The more and more I dive into Cathy Bruce’s work and the Learning Pathways the more I discover how brilliant it all is.

I couldn’t agree more about the circle fraction pieces. I think they have a sell by date because the scalability of the tool is quite limiting in its use. Great point Mark and thanks for sharing.

I just did a blog post that that furthers shows how circles can be a difficult model for primary students. It has video of me working with one student who was having difficulty figuring out why her partitions were not turning out equal when she used that model. I think the light bulb went on for her after our little guided session.

Great stuff Mark. It definitely adds to the conversation. https://mstamp36.com/2016/12/12/being-wary-of-the-use-of-the-pizza-circle-model-for-fractions-in-primary/

First you take apart a clock, and now you deface fraction tiles. Is nothing safe? Great idea. One example that comes to mind is base 10 blocks. When fourth grade rolls around, those pieces, which have acquired very fixed meanings as 1, 10, and 100, find their meanings changed. The flat is now one whole, the longs now one-tenth, and the little cubes are now one-hundredth. Would that be an example of undoing learning? For fractions, the foam fraction circle pieces that our curriculum uses don’t have any labels on them, maybe for the reason you suggest.

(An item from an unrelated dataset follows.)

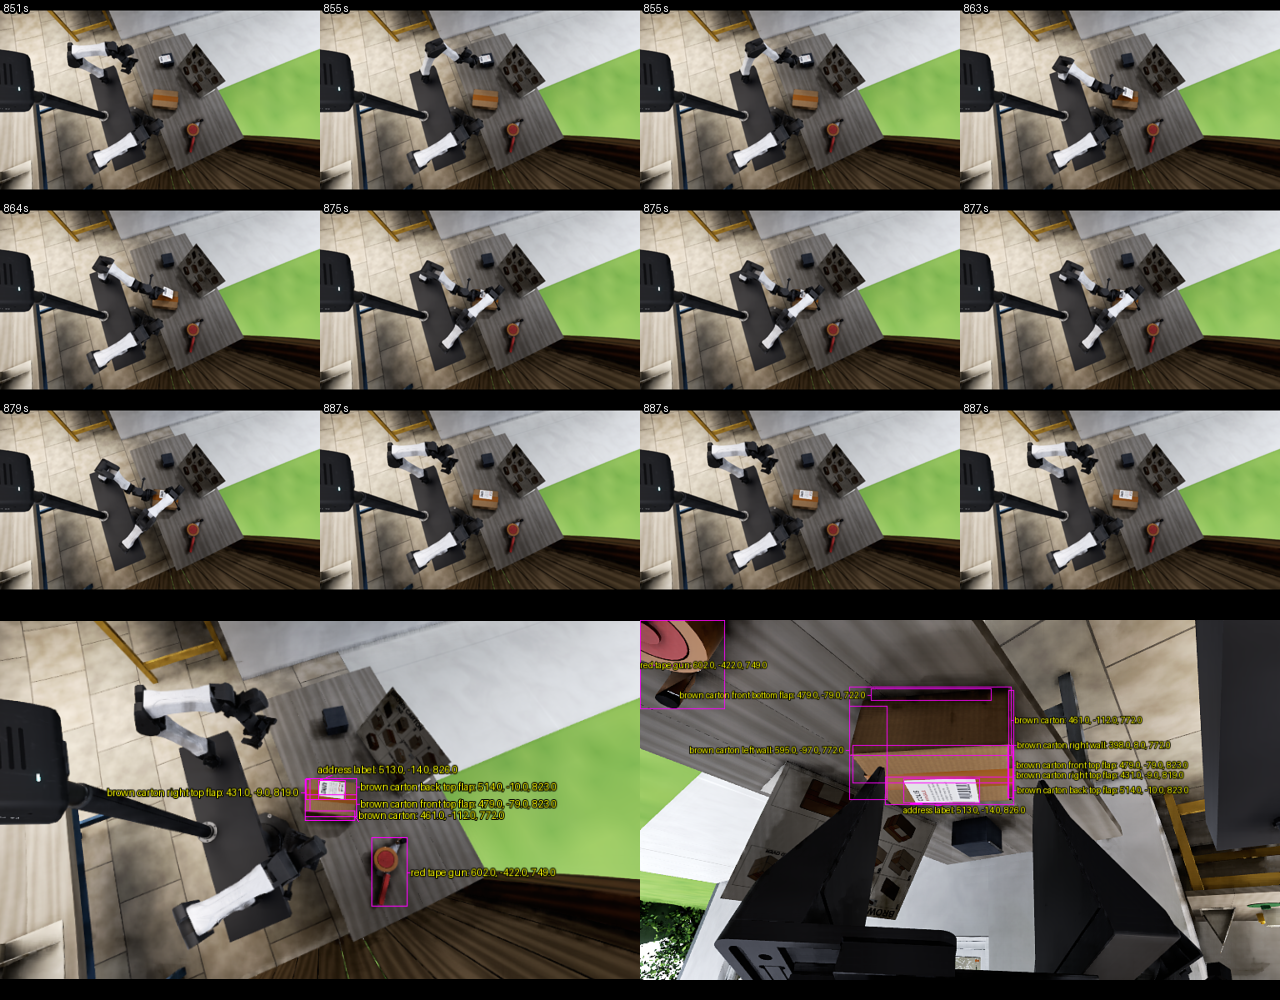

Chewing on the circle fractions pieces comment Joe, but for different reasons. Wondering if the shape itself pigeonholes students thinking. But in terms of base-10 blocks, I couldn’t agree more.

Thanks for stopping by bud.

brilliant!

? = 7/16

I love that steel wool hack!

Excellent. Using pattern blocks, e.g., where the relationship between the blocks is “obvious,” but the given measure of one of them is ‘inconvenient” and students have to combine the obvious relationship with the pain-in-the-rear measurement is great. Think about what this can do for getting away from multiplication-IS-repeated-addition in the context of rational numbers. Love it.

Thanks Michael. The pre-labeling of tools has always been a bone of contention for me.

I really like the connection you’ve shared as well, about using these as a whole number tool and not just one for fractions. I think we all win when we move students from additive to multiplicative thinking. Just don’t think it’s the goal of many. Wondering why not.

Have you plumbed the depths of Keith Devlin’s several columns in DEVLIN’S ANGLE about multiplication is NOT just repeated addition, starting with “It’s Ain’t No Repeated Addition?” ? If not, prepare for a wild ride. I blogged about this issue several times, first in opposition to Devlin’s view, then later in support of it. There is no doubt in my mind that we do grave disservice to students if we leave them with the impression that “multiplication IS repeated addition” (MIRA). I am one of the founders of “MIRA-Busters,” a group dedicated to bursting the myth that multiplication is (nothing more than) repeated addition. And if you extend that to “Exponentiation is (nothing more than) repeated multiplication” and beyond, you realize that while it’s lovely that we can solve certain calculations in the integers or perhaps rational numbers by reducing EVERYTHING to addition, that works rather badly when you get to irrational numbers, complex numbers, etc. 3Blue1Brown’s videos on things like e^(pi*i) make clear the limitations of such “integer-bound” thinking.